Eliminating our biases opens up countless possibilities. There are boundless possibilities for what we can learn or experience by being conscious and open-minded enough to overcome narrow thinking, ignorance, misconceptions or unfounded beliefs that form the basis of our biases. Consider also that it is necessary to eliminate these biases in order to uphold our Unitarian Universalist principles and grow our congregation. Also: Consider that doing so could lead to better relations with others around us and, ultimately, worldwide peace.

Consider that biases limit us and close us off from opportunities. If knowledge is power and experience valuable, think of how much better and more effective each of us could be by becoming aware of and setting aside our prejudices and limiting beliefs.
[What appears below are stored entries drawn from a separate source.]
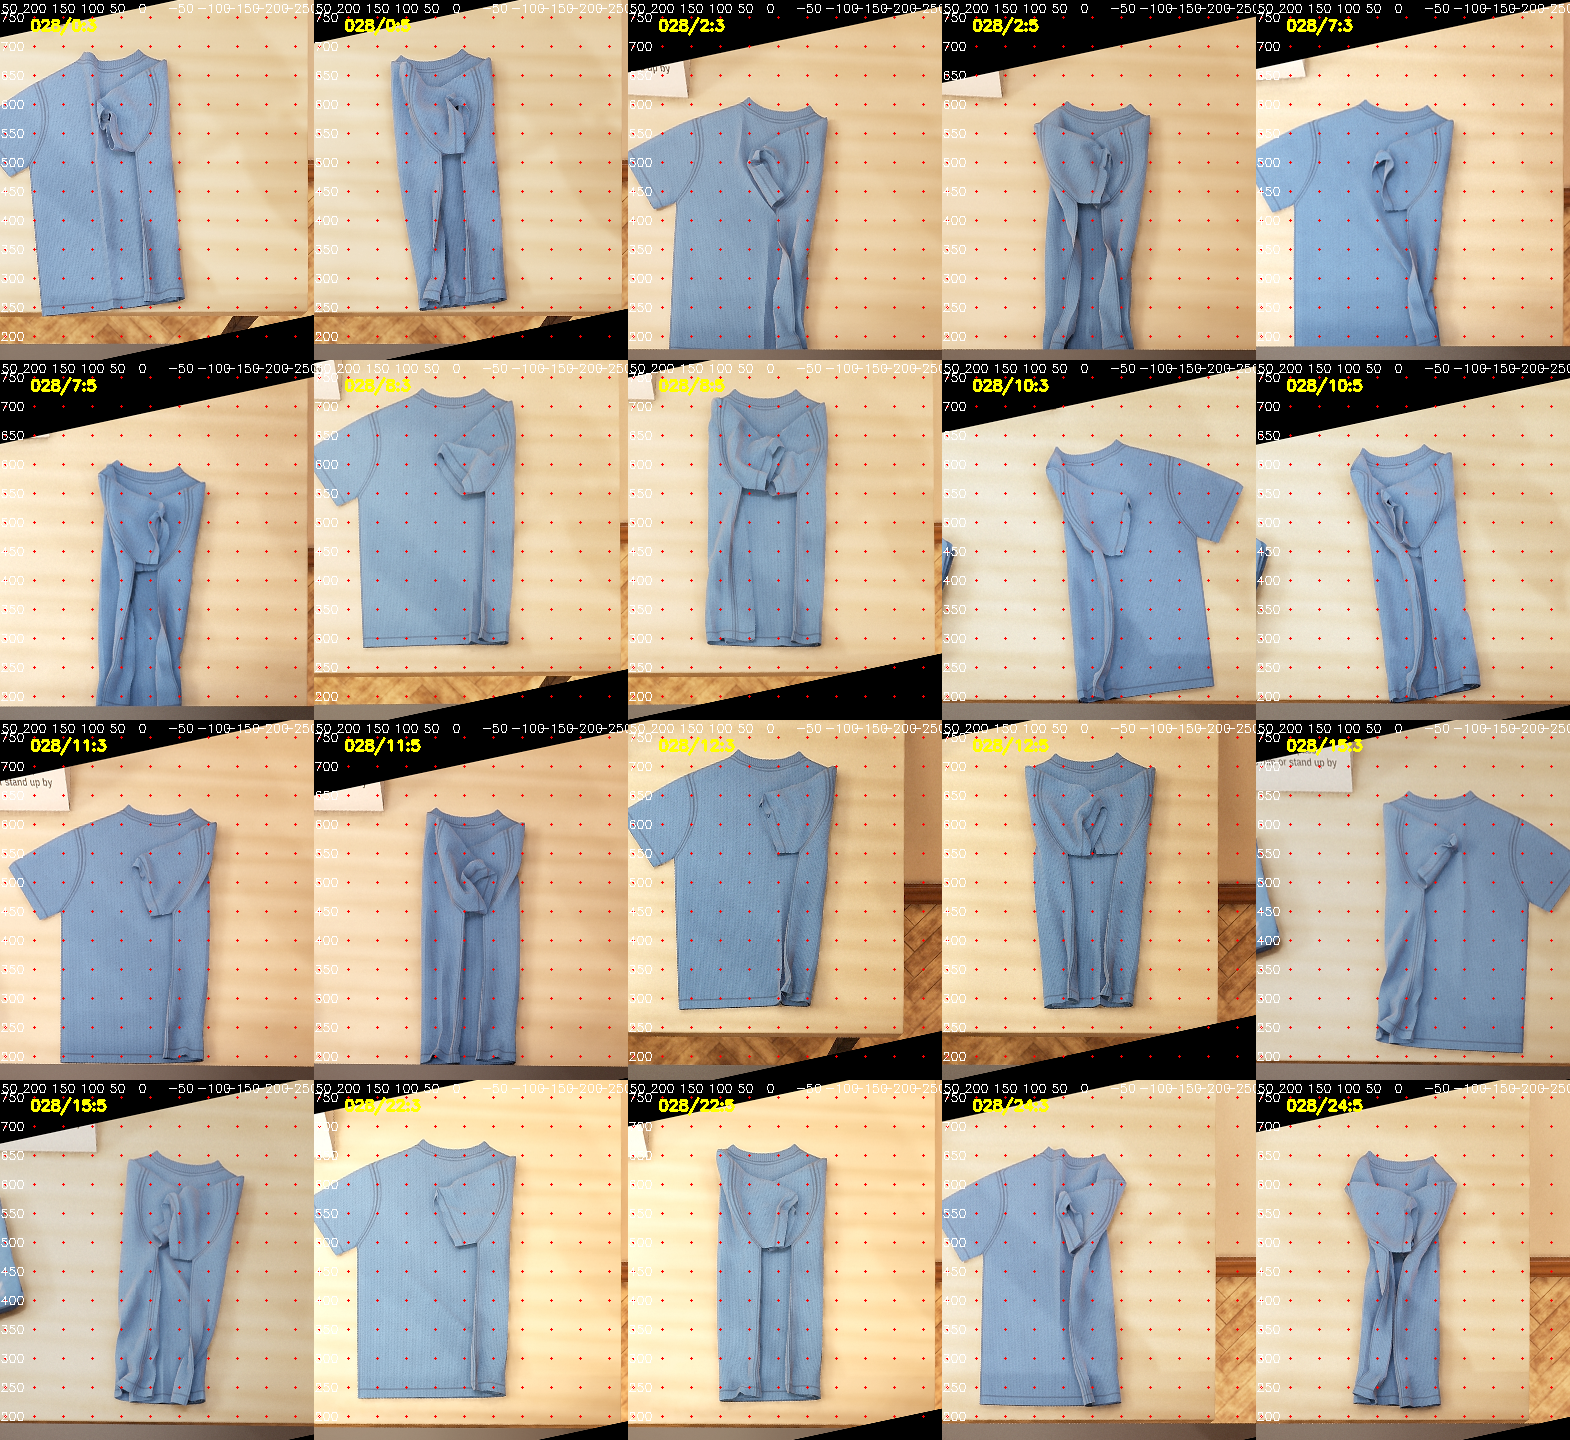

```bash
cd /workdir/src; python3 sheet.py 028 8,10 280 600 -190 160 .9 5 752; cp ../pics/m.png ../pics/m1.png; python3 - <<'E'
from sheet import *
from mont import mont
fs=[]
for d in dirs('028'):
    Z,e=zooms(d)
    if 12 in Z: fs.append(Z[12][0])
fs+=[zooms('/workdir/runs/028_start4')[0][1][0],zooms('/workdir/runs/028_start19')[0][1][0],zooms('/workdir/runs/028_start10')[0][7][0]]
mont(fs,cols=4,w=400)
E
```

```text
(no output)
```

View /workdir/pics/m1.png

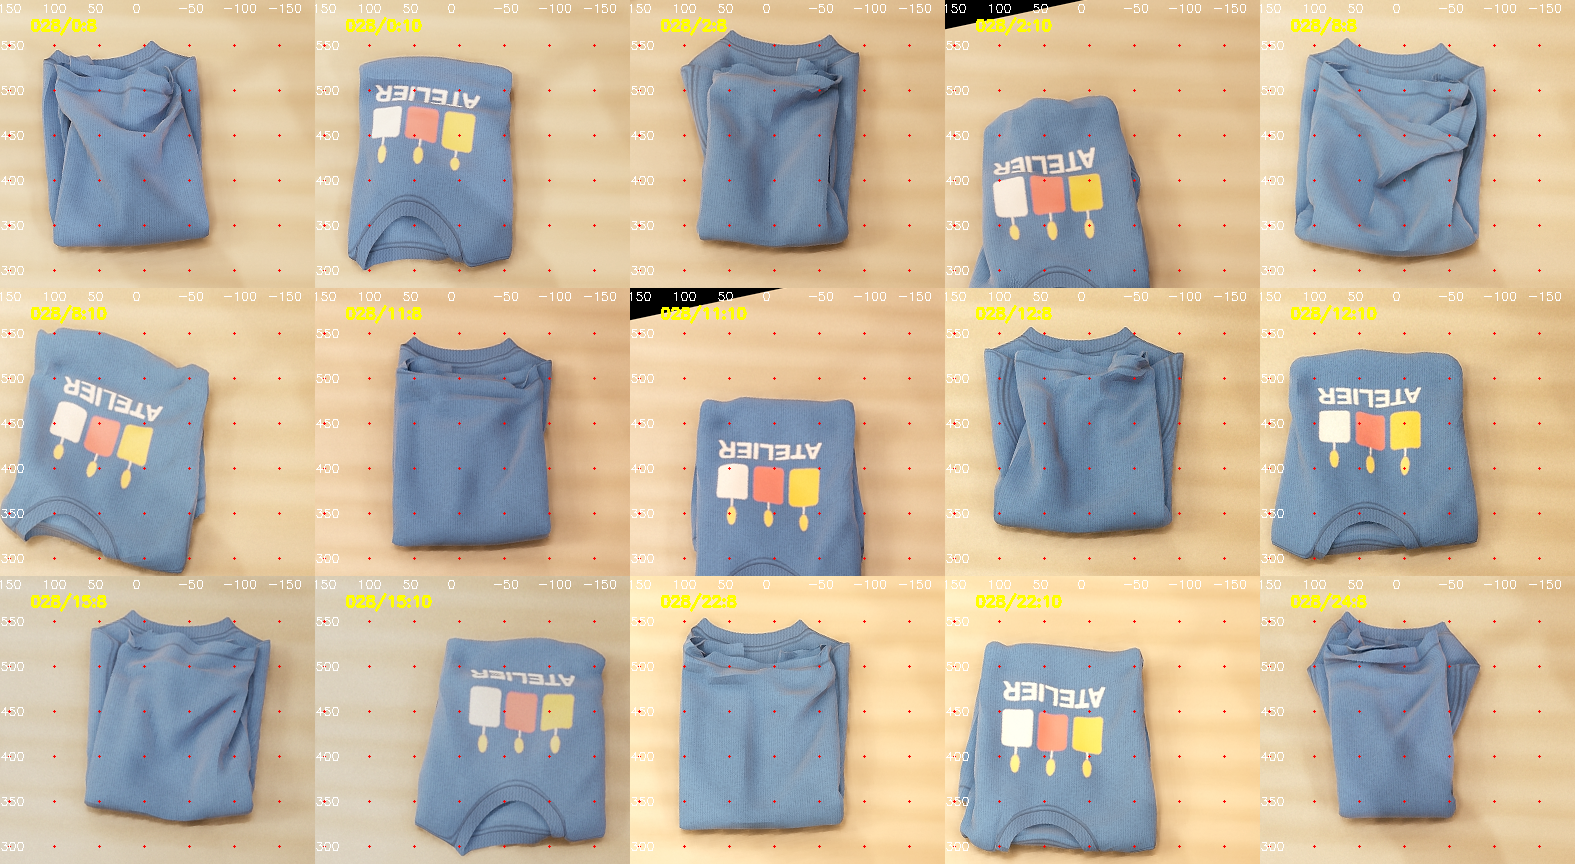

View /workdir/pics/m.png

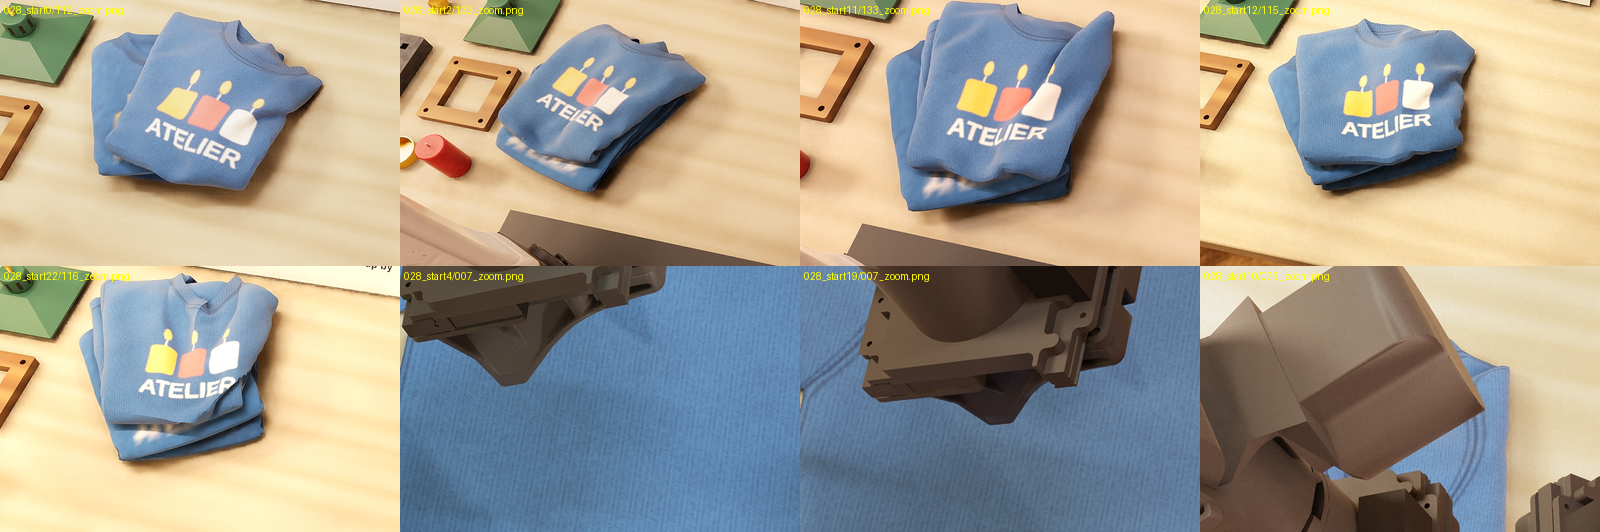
Consider the positive changes we could make to the lives of people around us by thinking and acting consciously and free of limiting beliefs that have unwittingly seeped into our thoughts and guided our actions during the course of our lives so far.

The world shows us there is value and balance in differences. Like the yin and the yang, differences are complimentary and things that are seemingly contrary are interconnected and interdependent. The diverse world in which we live teaches lessons of unity. Underneath the differences, we are all fundamentally the same - we all share the same joys and concerns regardless of race, culture or religion: food, money, love, health and happiness. Smiles are universal, as are tears. This unites us as one race - the human race; practicing one religion - personal truth; in one culture - living a fulfilling life. Our small piece of the world shows us only one perspective and skews our perceptions, sometimes leading us to believe our perspective is THE way or the BEST way - this is the insidious foundation of bias. If we do not pay attention, our narrow perspective can close us off from the teachings and benefits of those different from ourselves. And we may become righteously judgmental and wish to impose our way on others or condemn those who are different. If we become aware of our biases, we can choose to dismiss them and suspend our opinion and be open to other ideas. Being cognizant of our biases also allows us to acknowledge the perspective we individually contribute to the world, as well as see that we have something to learn.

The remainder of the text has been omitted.